Günümüzde birçok insan, İslam hukukuyla ilgili temel kavramları anlamak istiyor. Fıkıh ne demek? Fıkıh usulü arasındaki fark nedirgibi sorular, birçok kişinin kafasını kurcalıyor. İslam'da hukukun temel taşlarından biri olan fıkıh ve fıkıh usulü arasındaki ayrımı anlamak, hem dini hem de kültürel bir bakış açısı kazanmak açısından önemli. Detaylar ve açıklamalar için haberimizin devamını takip edin...

Fıkıh ne demek?

Fıkıh (Arapça: فقه), anlayış, anlayış tarzı veya derinliği anlamına gelen kelime, İslami kanunların teorik ve pratik uygulama (fetva) çalışmalarına verilen ismi ifade etmektedir.

Fıkıh, Arapça kökenli bir sözcüktür ve "Bir şeyin özünü ve inceliklerini kavramak" anlamını taşır. Kur'an'da da "ince anlayış, keskin idrak ve konuşanın amacını anlamak" anlamlarında kullanılmıştır. Fıkıhla ilgilenen kişiye fakih denir.

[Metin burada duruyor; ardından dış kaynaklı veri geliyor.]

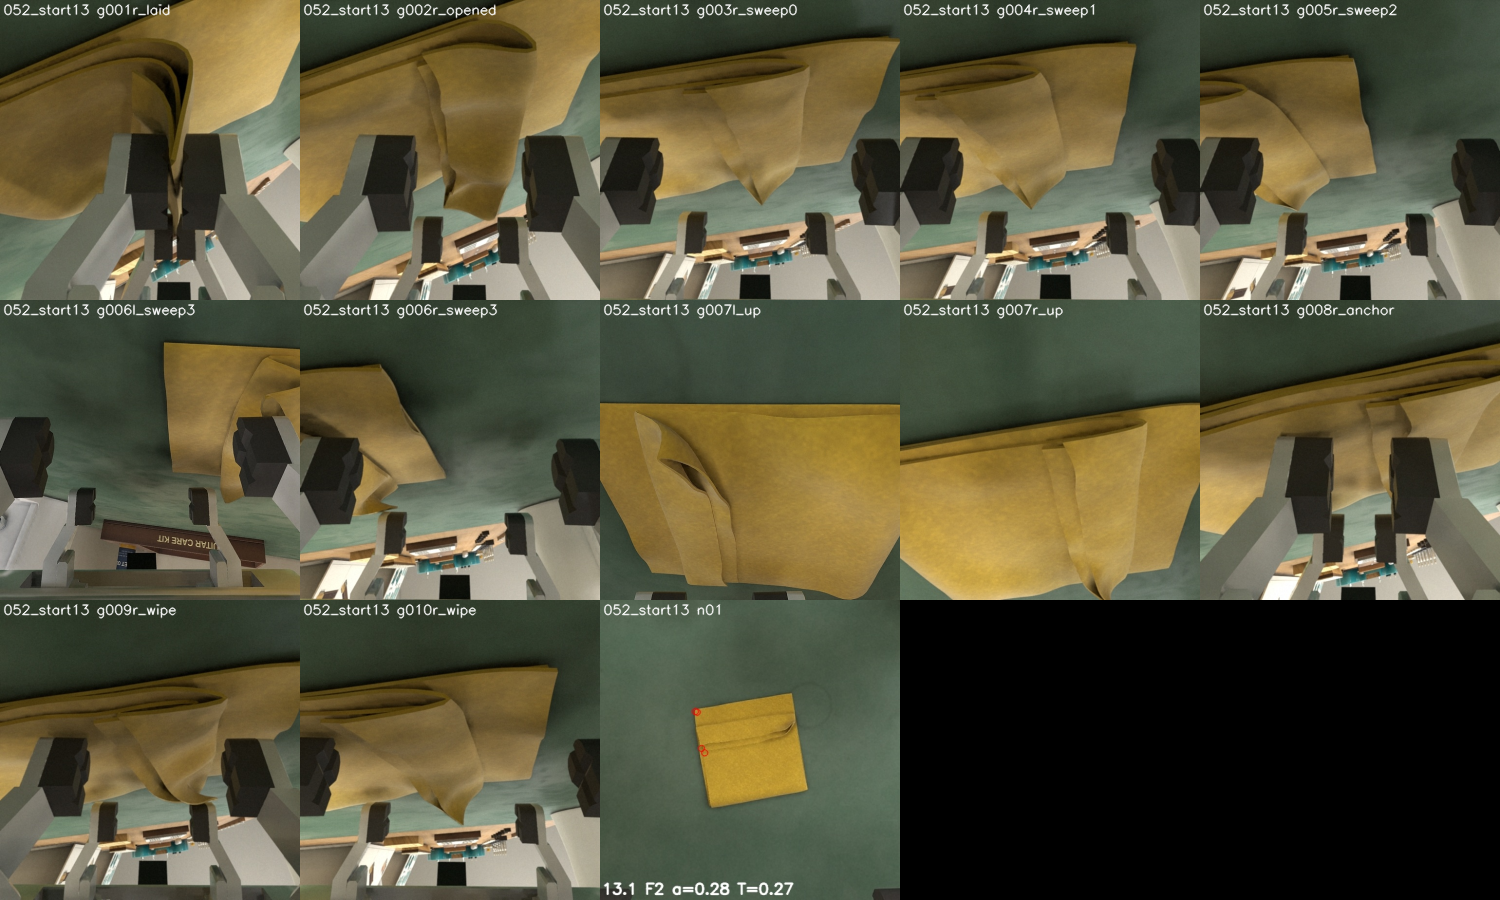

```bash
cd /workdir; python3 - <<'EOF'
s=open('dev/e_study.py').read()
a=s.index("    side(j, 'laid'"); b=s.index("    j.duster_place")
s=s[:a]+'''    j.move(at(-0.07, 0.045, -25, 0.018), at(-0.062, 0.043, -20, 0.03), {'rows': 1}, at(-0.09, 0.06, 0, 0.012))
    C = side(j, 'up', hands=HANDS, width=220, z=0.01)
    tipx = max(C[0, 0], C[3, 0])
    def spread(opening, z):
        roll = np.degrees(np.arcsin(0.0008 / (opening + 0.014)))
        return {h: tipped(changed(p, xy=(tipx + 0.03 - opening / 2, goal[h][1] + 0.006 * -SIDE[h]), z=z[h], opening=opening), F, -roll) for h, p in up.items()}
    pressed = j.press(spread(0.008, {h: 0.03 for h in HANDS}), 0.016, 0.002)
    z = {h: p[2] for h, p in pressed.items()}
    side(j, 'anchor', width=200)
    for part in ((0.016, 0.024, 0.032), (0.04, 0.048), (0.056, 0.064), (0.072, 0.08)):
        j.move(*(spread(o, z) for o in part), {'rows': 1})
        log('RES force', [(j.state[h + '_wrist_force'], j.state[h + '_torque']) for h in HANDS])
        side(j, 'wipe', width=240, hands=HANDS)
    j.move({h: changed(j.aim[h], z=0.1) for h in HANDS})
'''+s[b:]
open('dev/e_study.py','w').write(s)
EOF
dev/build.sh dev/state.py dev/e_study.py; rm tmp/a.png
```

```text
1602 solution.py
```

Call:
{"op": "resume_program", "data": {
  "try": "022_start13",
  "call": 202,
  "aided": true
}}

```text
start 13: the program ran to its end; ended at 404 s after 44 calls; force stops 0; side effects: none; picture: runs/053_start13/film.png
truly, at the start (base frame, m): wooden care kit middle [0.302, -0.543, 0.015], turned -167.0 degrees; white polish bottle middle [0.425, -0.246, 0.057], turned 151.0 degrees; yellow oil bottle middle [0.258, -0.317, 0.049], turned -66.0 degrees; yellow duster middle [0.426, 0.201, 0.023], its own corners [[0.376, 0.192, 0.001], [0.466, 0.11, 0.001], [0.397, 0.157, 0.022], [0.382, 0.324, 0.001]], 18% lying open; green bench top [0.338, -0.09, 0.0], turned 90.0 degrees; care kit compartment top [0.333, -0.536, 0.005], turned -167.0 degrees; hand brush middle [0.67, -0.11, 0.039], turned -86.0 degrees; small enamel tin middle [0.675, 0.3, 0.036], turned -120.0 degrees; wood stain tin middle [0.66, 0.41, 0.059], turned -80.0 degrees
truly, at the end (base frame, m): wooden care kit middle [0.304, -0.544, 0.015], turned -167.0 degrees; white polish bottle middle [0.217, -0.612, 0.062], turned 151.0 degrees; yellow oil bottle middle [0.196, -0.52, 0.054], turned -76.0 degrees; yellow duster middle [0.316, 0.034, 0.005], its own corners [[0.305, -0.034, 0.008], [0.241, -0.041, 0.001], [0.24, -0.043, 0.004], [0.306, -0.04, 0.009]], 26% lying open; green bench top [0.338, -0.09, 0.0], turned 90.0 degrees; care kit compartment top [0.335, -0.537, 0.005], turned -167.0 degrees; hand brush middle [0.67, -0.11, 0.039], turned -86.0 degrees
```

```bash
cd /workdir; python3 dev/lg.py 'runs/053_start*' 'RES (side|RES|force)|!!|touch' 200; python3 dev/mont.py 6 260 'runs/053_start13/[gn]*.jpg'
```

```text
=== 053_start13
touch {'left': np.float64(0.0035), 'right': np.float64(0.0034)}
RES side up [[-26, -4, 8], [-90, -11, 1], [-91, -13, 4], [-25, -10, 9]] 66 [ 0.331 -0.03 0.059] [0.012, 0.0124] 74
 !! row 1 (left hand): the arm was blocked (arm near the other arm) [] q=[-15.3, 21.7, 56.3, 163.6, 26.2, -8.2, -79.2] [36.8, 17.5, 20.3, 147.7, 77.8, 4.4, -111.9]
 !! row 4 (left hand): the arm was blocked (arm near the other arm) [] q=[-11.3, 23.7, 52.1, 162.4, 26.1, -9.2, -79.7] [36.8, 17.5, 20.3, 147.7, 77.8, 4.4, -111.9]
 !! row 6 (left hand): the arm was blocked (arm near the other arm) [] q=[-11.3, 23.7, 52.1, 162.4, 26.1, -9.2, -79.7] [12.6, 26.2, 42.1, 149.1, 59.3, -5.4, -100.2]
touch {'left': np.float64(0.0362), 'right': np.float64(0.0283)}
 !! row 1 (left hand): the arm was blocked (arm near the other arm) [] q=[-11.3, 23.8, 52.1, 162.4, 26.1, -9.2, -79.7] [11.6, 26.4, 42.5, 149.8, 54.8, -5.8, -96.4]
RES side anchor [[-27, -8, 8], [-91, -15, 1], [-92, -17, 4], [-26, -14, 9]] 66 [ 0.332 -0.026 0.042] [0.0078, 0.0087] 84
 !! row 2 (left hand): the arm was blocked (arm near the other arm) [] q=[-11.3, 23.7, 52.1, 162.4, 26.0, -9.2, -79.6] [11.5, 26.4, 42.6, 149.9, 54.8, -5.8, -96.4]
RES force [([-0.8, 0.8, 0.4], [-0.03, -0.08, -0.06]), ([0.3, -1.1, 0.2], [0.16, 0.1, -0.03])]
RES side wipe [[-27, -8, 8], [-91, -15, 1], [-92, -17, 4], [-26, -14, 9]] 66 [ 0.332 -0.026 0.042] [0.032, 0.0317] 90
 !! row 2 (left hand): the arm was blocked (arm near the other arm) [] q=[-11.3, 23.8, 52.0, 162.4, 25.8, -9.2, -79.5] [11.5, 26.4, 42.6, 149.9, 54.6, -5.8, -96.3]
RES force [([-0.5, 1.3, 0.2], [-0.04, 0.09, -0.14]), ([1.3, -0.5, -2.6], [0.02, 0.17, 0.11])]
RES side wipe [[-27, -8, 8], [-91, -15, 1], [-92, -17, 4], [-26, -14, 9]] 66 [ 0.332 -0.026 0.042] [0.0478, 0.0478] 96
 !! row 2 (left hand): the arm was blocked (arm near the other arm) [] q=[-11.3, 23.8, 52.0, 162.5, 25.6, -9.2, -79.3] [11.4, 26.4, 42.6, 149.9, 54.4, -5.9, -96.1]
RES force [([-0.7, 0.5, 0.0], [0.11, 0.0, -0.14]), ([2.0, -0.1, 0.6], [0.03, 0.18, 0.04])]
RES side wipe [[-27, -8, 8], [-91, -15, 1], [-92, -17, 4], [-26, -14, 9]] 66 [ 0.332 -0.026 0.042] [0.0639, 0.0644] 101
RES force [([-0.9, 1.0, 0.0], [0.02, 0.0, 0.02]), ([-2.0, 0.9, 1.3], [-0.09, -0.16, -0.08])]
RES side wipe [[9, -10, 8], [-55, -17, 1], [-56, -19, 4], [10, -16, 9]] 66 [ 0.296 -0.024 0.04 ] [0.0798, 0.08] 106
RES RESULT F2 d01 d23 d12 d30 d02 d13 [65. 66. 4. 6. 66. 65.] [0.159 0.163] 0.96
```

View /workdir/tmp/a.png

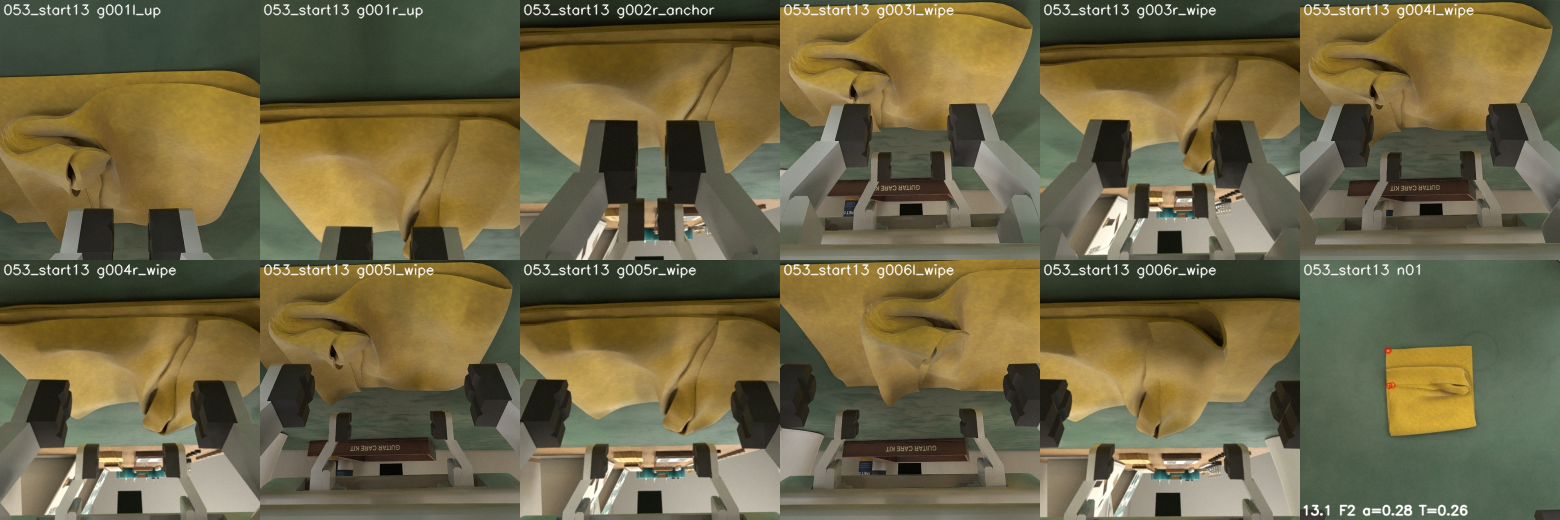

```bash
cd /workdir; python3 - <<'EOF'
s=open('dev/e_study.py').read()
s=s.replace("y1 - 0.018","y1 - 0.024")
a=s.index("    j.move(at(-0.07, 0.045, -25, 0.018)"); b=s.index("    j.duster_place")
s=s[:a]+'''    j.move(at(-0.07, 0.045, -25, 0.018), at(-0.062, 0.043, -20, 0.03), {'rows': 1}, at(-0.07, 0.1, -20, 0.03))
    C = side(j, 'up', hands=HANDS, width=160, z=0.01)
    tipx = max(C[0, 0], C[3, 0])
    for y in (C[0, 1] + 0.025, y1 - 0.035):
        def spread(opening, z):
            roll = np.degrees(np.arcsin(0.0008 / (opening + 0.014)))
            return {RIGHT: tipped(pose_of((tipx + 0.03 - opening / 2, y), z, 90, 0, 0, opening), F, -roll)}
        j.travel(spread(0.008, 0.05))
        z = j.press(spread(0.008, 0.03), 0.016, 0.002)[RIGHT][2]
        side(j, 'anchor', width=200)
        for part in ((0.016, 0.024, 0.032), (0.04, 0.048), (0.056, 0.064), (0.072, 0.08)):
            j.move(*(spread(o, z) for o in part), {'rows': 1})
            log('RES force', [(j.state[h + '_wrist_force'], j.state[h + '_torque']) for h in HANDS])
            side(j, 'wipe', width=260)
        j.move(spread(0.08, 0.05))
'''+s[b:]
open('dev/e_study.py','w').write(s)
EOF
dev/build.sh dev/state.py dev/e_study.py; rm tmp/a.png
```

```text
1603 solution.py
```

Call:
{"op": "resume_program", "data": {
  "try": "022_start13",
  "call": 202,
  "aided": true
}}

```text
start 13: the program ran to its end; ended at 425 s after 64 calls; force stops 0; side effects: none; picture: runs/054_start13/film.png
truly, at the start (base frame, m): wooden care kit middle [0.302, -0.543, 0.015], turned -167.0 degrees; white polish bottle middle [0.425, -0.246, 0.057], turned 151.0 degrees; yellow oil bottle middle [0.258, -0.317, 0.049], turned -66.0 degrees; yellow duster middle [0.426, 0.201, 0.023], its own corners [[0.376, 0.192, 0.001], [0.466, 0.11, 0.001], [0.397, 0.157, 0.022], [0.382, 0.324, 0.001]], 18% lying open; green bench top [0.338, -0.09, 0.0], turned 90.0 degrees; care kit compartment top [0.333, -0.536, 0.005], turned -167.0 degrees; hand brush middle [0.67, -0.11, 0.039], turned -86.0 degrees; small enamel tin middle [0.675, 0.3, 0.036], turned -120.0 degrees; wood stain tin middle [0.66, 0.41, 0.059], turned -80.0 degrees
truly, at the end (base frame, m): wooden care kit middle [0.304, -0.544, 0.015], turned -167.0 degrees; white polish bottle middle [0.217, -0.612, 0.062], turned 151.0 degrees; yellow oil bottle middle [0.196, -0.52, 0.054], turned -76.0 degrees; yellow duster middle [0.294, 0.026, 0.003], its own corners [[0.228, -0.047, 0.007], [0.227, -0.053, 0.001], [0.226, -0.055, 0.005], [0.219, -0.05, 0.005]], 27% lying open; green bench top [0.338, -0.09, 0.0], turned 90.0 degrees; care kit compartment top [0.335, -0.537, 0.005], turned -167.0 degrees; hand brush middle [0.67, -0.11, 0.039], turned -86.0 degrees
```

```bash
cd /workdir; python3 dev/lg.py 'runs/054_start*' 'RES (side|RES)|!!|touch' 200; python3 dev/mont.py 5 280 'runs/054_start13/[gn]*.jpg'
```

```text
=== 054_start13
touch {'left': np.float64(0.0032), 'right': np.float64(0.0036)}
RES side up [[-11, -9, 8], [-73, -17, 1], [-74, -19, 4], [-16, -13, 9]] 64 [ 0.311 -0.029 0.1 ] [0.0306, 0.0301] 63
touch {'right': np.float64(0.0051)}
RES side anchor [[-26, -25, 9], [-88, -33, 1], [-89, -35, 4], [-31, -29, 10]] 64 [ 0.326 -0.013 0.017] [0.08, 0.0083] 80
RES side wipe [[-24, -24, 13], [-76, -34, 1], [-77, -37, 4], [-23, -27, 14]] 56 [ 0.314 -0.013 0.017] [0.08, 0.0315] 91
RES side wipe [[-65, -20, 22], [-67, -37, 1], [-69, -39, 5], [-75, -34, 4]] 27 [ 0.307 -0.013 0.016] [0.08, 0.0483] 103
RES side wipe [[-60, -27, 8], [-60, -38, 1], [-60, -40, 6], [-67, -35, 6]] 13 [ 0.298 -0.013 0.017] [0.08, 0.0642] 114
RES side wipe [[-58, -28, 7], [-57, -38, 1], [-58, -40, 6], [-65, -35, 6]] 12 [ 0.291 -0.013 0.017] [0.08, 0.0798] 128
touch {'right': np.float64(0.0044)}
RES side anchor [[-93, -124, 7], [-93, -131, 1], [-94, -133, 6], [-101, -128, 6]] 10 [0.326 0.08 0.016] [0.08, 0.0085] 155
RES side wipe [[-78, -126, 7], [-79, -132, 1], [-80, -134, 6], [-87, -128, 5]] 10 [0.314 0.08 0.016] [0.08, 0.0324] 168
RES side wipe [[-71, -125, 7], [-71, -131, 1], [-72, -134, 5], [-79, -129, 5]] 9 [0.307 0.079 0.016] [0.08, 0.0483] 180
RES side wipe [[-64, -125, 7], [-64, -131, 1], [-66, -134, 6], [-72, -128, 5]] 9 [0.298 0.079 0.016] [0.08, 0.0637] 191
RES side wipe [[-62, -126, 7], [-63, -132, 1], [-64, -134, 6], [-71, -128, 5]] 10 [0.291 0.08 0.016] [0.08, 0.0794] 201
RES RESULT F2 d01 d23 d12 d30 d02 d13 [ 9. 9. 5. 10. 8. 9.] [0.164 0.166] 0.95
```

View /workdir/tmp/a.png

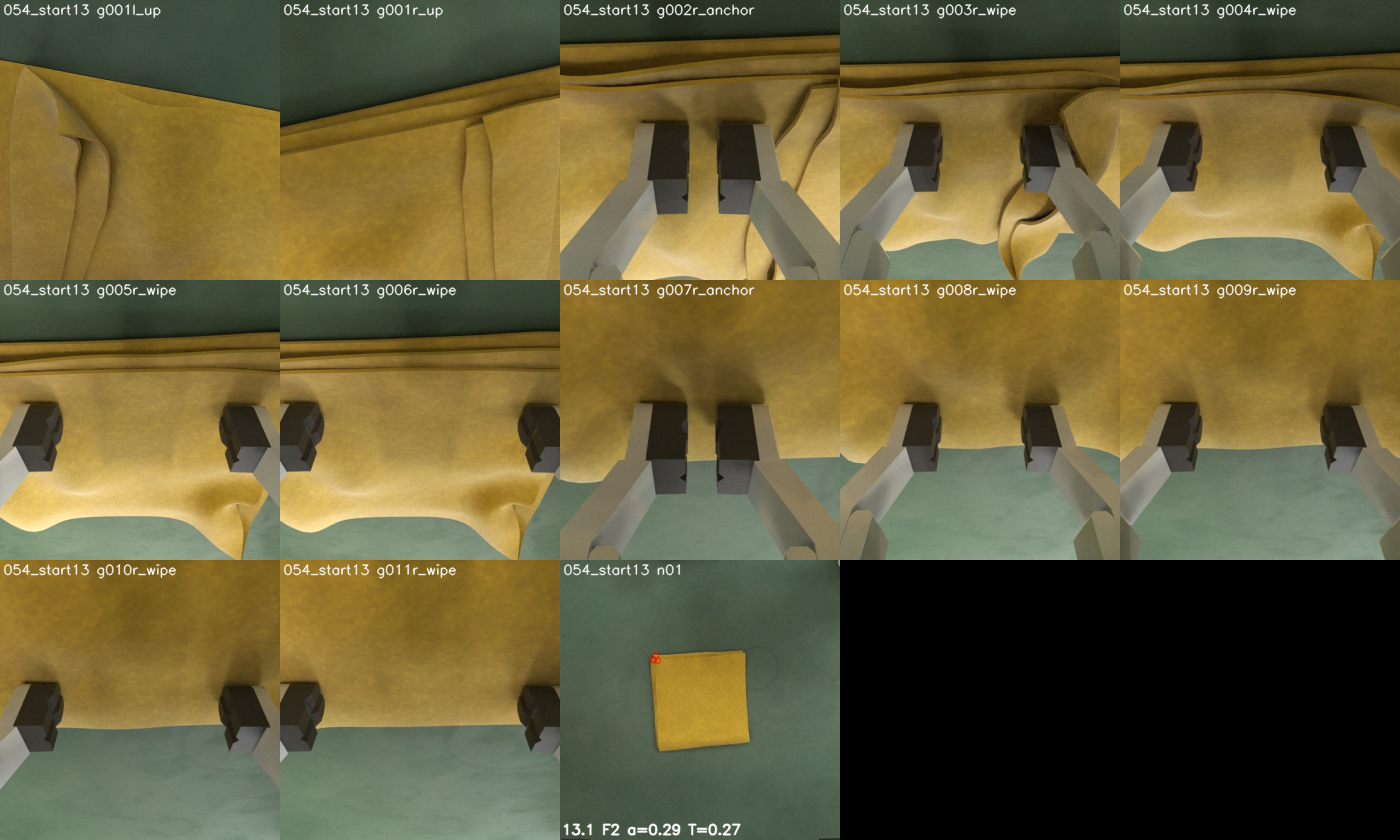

Müslümanlar, Allah tarafından indirildiğine inandıkları şeriatı, ulema tarafından kendilerine iletilen sorunlara getirmeye çalıştıkları cevaplar (Fetva) ve yapılan yorum çabaları (İctihad) genişletmişlerdir. Bu çabalarla, kaynakları, kural ve prensipleri tespit etmişlerdir.

Fıkıh, insan davranışlarını kategorize ederek onlara Farz, vacip, sünnet, müstehap, mübah, mekruh, haram gibi etiketler vermiştir. Fetva dilinde sık kullanılan diğer terimler ise Zeyd (x kişisi), yecüzü (caizdir, uygundur), la yecüzü (caiz değildir, uygun değildir) gibi deyimlerdir.

İslam Hukuku iki ana dala ayrılır: Muamelat (İşlemler) ve Ukubat (Yaptırımlar / Cezalar). İbadat (ibadetler) alanı ise Fıkıh içerisinde yer almakla birlikte hukukun ilgi alanı içerisine girmediği için ayrı bir kategori olarak değerlendirilir.

Fıkıh, İslam Hukuku'nun temelini oluşturur ve İslam toplumlarında uzun bir geçmişe sahiptir. İbadetlerden işlemlere ve yaptırımlara kadar geniş bir yelpazede konuları kapsar. Müslümanlar arasında farklı mezhepler ve yorumlarla çeşitlenmiş olsa da, ortak bir anlayışı paylaşırlar ve uygularlar.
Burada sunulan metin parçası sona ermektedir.